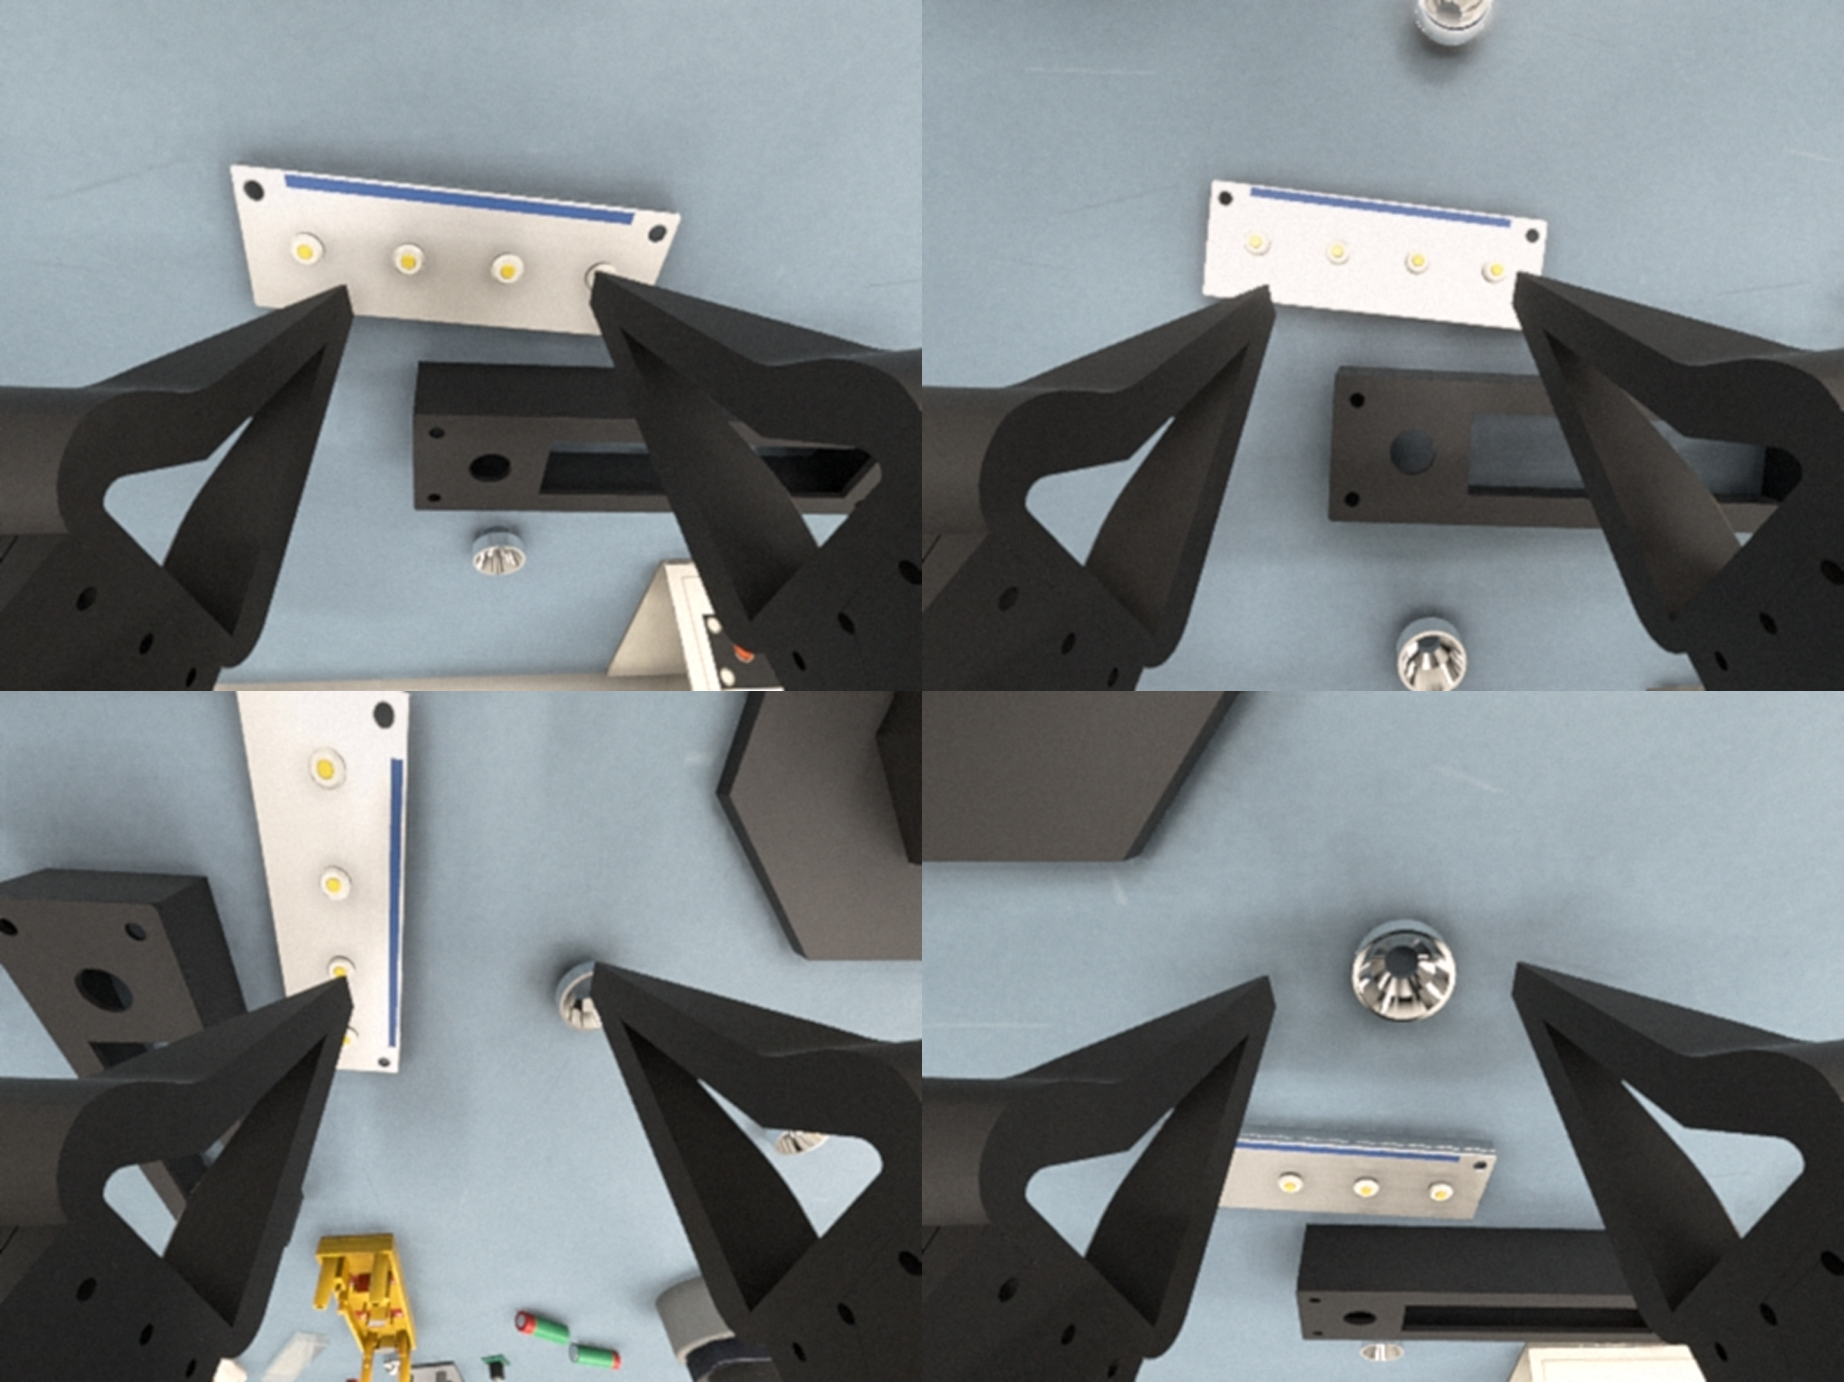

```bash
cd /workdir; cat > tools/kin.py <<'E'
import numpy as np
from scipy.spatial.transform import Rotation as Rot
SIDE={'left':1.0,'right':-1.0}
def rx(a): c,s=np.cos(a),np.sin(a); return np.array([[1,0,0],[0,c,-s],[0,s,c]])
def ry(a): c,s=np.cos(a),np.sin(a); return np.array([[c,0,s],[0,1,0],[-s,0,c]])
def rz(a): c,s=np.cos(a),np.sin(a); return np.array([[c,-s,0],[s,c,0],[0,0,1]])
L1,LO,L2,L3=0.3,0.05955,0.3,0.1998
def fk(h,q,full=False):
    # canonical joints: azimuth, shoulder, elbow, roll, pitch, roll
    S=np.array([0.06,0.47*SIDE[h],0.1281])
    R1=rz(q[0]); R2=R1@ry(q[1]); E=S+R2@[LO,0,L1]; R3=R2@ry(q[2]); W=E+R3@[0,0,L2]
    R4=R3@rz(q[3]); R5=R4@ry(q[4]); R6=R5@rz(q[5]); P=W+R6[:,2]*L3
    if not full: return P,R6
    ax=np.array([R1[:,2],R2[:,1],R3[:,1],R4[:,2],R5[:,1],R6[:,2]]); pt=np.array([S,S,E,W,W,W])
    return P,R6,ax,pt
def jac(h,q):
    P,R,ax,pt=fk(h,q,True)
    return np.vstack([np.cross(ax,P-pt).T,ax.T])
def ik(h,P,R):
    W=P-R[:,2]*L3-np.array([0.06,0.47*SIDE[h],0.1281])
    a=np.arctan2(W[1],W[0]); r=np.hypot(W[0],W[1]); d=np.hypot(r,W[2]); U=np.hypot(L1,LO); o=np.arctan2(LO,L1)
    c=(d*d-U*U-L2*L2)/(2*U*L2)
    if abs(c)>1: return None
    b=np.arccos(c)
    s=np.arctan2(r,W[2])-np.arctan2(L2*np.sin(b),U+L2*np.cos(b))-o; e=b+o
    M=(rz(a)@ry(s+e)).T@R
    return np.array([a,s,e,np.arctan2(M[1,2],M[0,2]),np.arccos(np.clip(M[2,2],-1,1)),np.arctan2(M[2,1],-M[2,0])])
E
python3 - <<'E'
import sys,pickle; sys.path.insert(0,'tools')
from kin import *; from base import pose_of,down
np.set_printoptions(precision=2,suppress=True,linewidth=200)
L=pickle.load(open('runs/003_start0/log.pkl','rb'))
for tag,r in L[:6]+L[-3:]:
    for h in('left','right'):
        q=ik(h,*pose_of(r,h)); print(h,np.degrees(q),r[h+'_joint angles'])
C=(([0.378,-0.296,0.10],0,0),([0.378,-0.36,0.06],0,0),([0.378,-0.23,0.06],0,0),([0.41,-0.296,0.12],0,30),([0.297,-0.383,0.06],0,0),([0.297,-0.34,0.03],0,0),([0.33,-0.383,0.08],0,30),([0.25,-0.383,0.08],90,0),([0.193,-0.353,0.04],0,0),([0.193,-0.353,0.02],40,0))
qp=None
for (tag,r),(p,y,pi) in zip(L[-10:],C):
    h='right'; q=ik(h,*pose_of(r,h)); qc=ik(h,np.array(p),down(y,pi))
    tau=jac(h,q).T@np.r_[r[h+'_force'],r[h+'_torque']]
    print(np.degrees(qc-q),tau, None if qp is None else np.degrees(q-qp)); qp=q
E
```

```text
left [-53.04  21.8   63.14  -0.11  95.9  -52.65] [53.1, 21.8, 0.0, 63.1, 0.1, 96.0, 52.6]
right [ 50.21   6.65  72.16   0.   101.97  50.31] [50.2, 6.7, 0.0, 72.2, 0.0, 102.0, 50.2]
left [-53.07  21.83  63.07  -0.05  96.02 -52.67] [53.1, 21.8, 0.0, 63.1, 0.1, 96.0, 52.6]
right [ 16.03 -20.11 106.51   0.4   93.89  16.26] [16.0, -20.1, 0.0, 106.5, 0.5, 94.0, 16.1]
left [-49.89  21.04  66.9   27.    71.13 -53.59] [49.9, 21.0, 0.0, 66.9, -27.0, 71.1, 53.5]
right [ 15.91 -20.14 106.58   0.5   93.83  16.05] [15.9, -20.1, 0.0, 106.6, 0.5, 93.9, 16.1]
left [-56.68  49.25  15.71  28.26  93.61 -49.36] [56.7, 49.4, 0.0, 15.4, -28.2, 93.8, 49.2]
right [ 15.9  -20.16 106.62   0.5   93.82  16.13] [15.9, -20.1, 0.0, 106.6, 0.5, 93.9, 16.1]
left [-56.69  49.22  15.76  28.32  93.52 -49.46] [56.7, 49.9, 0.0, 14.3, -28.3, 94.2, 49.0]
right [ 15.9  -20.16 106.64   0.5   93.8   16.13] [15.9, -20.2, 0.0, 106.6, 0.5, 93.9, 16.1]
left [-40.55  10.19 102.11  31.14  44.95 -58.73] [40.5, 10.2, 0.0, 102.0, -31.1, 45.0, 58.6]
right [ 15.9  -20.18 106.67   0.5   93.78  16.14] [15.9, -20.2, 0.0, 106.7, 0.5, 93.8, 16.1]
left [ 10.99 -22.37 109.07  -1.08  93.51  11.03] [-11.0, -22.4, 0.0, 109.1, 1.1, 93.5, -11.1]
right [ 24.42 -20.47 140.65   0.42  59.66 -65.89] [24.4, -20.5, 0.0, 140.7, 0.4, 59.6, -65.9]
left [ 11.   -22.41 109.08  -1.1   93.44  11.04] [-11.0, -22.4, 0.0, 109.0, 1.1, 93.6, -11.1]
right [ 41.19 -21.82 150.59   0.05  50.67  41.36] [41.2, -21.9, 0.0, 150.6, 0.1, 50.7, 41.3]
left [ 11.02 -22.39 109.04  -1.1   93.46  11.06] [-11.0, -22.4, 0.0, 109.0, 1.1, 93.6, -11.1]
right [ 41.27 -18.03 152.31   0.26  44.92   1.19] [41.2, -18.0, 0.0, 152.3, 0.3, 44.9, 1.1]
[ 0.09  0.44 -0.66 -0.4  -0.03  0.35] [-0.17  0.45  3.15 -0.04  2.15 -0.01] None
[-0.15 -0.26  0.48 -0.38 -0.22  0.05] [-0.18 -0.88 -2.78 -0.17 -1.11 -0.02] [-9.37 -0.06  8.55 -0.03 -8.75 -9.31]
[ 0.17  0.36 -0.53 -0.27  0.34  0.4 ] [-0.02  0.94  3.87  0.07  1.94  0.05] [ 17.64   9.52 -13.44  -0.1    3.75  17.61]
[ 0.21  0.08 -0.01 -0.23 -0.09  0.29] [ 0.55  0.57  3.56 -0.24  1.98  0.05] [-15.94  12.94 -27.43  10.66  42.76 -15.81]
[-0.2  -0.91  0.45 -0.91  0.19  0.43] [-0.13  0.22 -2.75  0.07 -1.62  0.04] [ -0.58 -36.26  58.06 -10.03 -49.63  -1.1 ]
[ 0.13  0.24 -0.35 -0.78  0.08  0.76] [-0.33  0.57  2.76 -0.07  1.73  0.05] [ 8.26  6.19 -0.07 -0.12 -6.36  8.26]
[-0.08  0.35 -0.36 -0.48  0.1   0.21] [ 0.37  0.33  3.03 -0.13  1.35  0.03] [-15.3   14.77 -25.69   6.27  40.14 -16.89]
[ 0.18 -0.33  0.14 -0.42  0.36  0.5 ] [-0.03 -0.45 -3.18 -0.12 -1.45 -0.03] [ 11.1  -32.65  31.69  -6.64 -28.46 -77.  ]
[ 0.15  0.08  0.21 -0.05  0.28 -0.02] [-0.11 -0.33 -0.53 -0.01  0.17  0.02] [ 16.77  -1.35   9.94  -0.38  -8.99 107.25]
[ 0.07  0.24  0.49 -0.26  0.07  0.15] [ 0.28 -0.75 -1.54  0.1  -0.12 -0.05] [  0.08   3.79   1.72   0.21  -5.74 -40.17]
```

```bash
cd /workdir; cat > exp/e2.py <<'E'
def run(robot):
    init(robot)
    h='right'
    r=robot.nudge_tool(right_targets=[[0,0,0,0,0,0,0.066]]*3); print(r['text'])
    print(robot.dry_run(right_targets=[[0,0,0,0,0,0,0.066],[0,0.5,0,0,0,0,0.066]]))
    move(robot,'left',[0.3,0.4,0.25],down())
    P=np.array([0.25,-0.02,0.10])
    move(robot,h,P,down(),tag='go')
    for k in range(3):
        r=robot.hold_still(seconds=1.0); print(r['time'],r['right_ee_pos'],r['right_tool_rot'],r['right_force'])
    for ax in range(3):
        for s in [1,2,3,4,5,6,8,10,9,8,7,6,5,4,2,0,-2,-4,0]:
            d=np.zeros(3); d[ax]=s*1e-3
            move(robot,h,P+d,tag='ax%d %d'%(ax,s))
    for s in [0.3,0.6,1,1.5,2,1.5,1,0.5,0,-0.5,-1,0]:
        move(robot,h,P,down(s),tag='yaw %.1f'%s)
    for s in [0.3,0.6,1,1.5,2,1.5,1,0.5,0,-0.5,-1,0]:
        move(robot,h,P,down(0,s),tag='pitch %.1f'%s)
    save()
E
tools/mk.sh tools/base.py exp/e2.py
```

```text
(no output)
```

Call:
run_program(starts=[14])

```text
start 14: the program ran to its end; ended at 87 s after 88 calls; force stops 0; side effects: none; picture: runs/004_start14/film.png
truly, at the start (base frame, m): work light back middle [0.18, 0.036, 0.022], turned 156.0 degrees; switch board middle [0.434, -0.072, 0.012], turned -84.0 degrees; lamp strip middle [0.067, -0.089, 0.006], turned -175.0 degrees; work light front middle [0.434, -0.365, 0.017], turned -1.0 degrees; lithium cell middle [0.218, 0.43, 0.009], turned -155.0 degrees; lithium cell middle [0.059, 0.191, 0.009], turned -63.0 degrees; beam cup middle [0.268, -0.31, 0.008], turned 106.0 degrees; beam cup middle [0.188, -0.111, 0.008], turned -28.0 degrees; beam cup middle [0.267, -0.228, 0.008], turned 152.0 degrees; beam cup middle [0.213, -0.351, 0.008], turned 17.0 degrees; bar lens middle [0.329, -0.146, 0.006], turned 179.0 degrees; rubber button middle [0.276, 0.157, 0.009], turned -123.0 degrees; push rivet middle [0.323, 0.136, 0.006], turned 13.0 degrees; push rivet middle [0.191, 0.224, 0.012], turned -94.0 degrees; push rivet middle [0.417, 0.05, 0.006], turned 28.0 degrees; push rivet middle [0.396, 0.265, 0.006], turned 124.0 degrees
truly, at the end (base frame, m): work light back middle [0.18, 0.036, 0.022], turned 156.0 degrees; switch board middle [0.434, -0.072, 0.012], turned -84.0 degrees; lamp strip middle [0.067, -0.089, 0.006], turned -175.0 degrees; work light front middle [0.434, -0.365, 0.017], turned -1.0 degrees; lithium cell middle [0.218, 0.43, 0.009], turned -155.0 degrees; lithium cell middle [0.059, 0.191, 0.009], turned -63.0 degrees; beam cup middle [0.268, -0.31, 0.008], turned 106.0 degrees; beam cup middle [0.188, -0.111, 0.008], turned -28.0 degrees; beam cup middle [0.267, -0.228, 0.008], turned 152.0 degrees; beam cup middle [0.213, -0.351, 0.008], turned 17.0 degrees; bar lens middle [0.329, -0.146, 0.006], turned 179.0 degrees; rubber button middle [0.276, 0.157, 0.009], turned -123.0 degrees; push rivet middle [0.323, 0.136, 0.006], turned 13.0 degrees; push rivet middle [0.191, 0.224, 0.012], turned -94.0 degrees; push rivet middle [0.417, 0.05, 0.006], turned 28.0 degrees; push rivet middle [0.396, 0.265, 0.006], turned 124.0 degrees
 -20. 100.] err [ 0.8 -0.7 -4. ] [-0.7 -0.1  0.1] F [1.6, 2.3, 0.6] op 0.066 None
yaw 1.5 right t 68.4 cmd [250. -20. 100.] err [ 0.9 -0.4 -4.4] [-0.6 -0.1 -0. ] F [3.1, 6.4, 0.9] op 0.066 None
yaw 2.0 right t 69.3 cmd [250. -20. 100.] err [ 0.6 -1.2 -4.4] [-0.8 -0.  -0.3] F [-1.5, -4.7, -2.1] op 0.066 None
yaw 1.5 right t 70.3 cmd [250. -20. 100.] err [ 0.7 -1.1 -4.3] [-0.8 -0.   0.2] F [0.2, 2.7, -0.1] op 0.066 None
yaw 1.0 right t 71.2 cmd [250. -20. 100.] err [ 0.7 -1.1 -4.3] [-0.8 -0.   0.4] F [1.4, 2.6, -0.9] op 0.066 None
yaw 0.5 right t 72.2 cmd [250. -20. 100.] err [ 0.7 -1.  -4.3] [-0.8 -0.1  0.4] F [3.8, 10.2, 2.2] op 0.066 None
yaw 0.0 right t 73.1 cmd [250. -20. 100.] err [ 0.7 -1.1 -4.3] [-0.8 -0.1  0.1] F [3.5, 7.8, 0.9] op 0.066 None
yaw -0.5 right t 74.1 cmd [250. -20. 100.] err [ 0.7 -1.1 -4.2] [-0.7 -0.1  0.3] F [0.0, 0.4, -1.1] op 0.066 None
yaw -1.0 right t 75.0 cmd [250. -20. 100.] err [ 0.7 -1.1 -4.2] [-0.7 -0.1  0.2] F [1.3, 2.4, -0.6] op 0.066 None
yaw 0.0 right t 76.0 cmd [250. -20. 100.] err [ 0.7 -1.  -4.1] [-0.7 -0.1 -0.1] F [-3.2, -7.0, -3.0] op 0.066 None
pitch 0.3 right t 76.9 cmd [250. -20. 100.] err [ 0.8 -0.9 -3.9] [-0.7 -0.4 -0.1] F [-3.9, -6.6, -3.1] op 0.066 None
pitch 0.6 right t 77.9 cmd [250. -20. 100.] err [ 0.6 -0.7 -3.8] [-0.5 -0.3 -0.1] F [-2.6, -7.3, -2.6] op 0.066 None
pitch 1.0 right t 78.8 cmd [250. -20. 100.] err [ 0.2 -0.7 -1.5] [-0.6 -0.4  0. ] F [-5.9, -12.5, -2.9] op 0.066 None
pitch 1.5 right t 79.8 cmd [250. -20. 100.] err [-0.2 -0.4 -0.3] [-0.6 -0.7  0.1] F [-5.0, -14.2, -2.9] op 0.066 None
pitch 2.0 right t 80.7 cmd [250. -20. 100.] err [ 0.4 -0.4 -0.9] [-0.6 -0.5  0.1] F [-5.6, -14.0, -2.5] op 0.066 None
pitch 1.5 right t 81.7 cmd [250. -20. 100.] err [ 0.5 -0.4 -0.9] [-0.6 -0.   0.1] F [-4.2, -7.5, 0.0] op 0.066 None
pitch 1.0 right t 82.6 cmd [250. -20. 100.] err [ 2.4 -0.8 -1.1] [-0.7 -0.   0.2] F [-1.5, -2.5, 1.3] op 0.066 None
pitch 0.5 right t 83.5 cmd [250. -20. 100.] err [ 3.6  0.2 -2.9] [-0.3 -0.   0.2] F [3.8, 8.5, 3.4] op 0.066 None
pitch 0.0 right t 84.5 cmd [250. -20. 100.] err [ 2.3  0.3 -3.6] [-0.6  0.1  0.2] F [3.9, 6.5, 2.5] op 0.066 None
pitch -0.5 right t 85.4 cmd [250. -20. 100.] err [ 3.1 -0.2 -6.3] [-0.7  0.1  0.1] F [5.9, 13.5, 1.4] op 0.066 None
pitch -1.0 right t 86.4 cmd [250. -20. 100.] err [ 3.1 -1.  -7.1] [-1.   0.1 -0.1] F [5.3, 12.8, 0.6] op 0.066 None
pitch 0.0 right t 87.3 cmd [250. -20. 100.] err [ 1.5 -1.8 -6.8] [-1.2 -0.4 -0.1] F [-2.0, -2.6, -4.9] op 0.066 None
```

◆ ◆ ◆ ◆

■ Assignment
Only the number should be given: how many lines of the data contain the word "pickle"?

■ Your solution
2